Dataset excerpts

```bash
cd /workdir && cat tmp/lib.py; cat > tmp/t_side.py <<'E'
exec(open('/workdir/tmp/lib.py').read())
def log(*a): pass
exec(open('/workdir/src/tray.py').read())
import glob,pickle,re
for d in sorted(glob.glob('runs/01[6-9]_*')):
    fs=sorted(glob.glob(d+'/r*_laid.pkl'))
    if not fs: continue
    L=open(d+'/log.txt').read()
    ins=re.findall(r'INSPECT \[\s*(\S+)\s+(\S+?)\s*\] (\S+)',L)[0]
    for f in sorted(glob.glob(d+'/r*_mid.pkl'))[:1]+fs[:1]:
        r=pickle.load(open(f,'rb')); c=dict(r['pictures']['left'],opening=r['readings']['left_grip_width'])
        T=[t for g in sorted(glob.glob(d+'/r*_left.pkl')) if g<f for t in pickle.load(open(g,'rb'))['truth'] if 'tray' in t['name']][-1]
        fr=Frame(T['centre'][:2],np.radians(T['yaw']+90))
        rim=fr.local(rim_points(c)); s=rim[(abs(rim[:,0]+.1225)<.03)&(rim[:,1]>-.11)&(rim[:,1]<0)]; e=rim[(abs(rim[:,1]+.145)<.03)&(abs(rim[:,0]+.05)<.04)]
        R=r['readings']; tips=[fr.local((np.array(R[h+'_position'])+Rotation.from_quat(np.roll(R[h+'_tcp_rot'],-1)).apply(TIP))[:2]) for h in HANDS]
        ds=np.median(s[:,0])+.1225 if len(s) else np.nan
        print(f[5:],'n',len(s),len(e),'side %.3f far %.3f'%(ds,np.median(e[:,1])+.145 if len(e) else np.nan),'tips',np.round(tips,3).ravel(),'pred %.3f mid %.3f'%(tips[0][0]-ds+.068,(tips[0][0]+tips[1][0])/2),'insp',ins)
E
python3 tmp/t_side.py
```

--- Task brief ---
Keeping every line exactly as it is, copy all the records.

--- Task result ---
```bash
cd /workdir && cat tmp/lib.py; cat > tmp/t_side.py <<'E'
exec(open('/workdir/tmp/lib.py').read())
def log(*a): pass
exec(open('/workdir/src/tray.py').read())
import glob,pickle,re
for d in sorted(glob.glob('runs/01[6-9]_*')):
    fs=sorted(glob.glob(d+'/r*_laid.pkl'))
    if not fs: continue
    L=open(d+'/log.txt').read()
    ins=re.findall(r'INSPECT \[\s*(\S+)\s+(\S+?)\s*\] (\S+)',L)[0]
    for f in sorted(glob.glob(d+'/r*_mid.pkl'))[:1]+fs[:1]:
        r=pickle.load(open(f,'rb')); c=dict(r['pictures']['left'],opening=r['readings']['left_grip_width'])
        T=[t for g in sorted(glob.glob(d+'/r*_left.pkl')) if g<f for t in pickle.load(open(g,'rb'))['truth'] if 'tray' in t['name']][-1]
        fr=Frame(T['centre'][:2],np.radians(T['yaw']+90))
        rim=fr.local(rim_points(c)); s=rim[(abs(rim[:,0]+.1225)<.03)&(rim[:,1]>-.11)&(rim[:,1]<0)]; e=rim[(abs(rim[:,1]+.145)<.03)&(abs(rim[:,0]+.05)<.04)]
        R=r['readings']; tips=[fr.local((np.array(R[h+'_position'])+Rotation.from_quat(np.roll(R[h+'_tcp_rot'],-1)).apply(TIP))[:2]) for h in HANDS]
        ds=np.median(s[:,0])+.1225 if len(s) else np.nan
        print(f[5:],'n',len(s),len(e),'side %.3f far %.3f'%(ds,np.median(e[:,1])+.145 if len(e) else np.nan),'tips',np.round(tips,3).ravel(),'pred %.3f mid %.3f'%(tips[0][0]-ds+.068,(tips[0][0]+tips[1][0])/2),'insp',ins)
E
python3 tmp/t_side.py
```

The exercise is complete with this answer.